If I had been as interesting to my church when I “backslid” as I was in the first days I showed up at evangelistic meetings, baptismal classes, and those first few Sabbaths I attended (way back in 1986, in Battle Creek, Michigan), I could very likely still be a happy member in good and regular standing. But I am NOT complaining! I actually really appreciate the fact that no one volunteered to uphold the caring image of the denomination in my last church (Visalia, CA) or among my last church employers (Central California Conference), extending even to a family member (nephew) who happened to become my principal (he ended up being instrumental to the school board in getting me pushed out of my teaching job, and to the conference in getting me to accept one of those ‘offers you can’t refuse’ if you want your family to retain their health insurance and tuition discounts).

I’ll admit it, at the risk of overzealous current members jumping on this as if it is the ONLY important reason I am a former member: All the lack of support was at the time extremely painful, and I’m certain was the major cause of a deep depression I’m only recently emerging from. BUT! I am only emerging from that dark time because their neglect allowed me the time to view my old cherished doctrines from the perspective of an outsider.

I now view faith as a failed epistemology, a tried-and-discarded method for knowing what is real and true about the world and life. Faith is a virus that infects human cognition, and religion is the primary carrier of the contagion. Reason is the vaccine. The scientific method is the antidote. Being good without God, and joyful without guilt, I feel whole and happy and content for the first time in my life. I joined when I was age 20. Although a multi-year process, I count age 45 as the year I left. Now 48, I feel more mentally and emotionally integrated and stable than I ever could have within the confines of the viral hive mind that is the SDA denomination. Sure, I regret giving away the prime years of my young adulthood to a failed epistemology. But at least I’m no longer mentally splintered by the cognitive dissonance required by faith.

I urge you all, if you want to gain some crucial insight into what your own doctrinal beliefs look like from the outsider perspective (regardless of what specific doctrines you believe), please read The Outsider Test for Faith.
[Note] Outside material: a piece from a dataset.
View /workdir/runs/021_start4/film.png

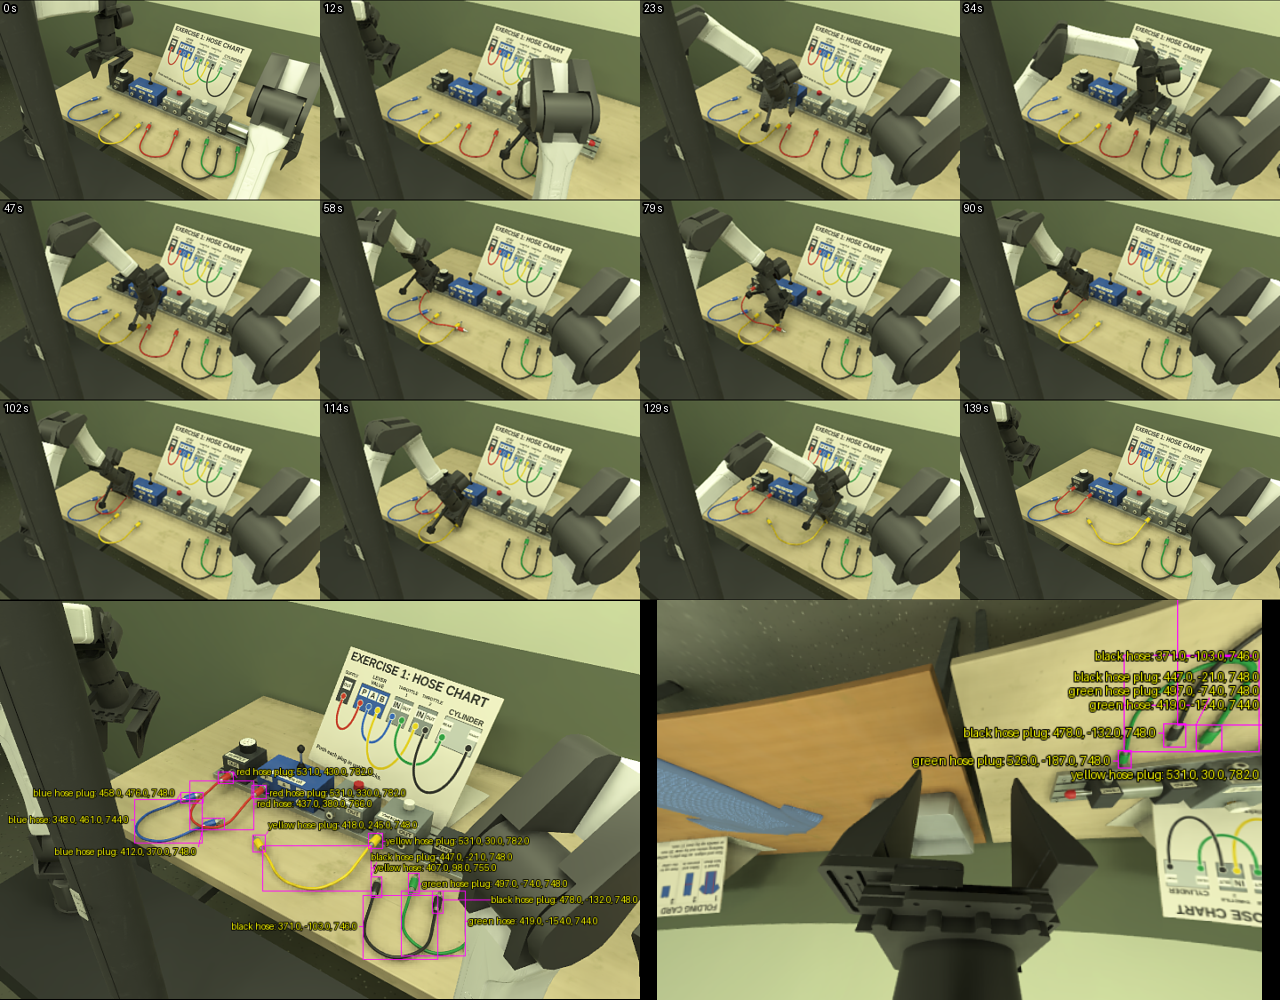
Even if you just preview it on Amazon, or get the gist of his ideas from his online presentation, you’ll perhaps gain some much-needed insight into your retention problem. I’m not sure anyone who used to be a Seventh-day Adventist member who makes it all the way to what I’m calling phase two (doctrinal rejection) has EVER been reclaimed as a member. Somehow I doubt it. But if you aspire to reach these kinds of “formers,” you must understand their view of your church. This book (and website) is the best I have found at crystallizing it. A former evangelical minister and college professor, trained in theology, philosophy, ethics, and Christian apologetics, the author knows how to be thorough and how to “speak the language” of his former religion, even while brilliantly spearheading the counter-apologetics movement within atheism. You just might earn some respect among those “formers” you’ll no doubt be visiting soon, in the aftermath of this latest drive to reclaim us, the ever-growing hordes who have ‘fallen off the path upward to heaven.’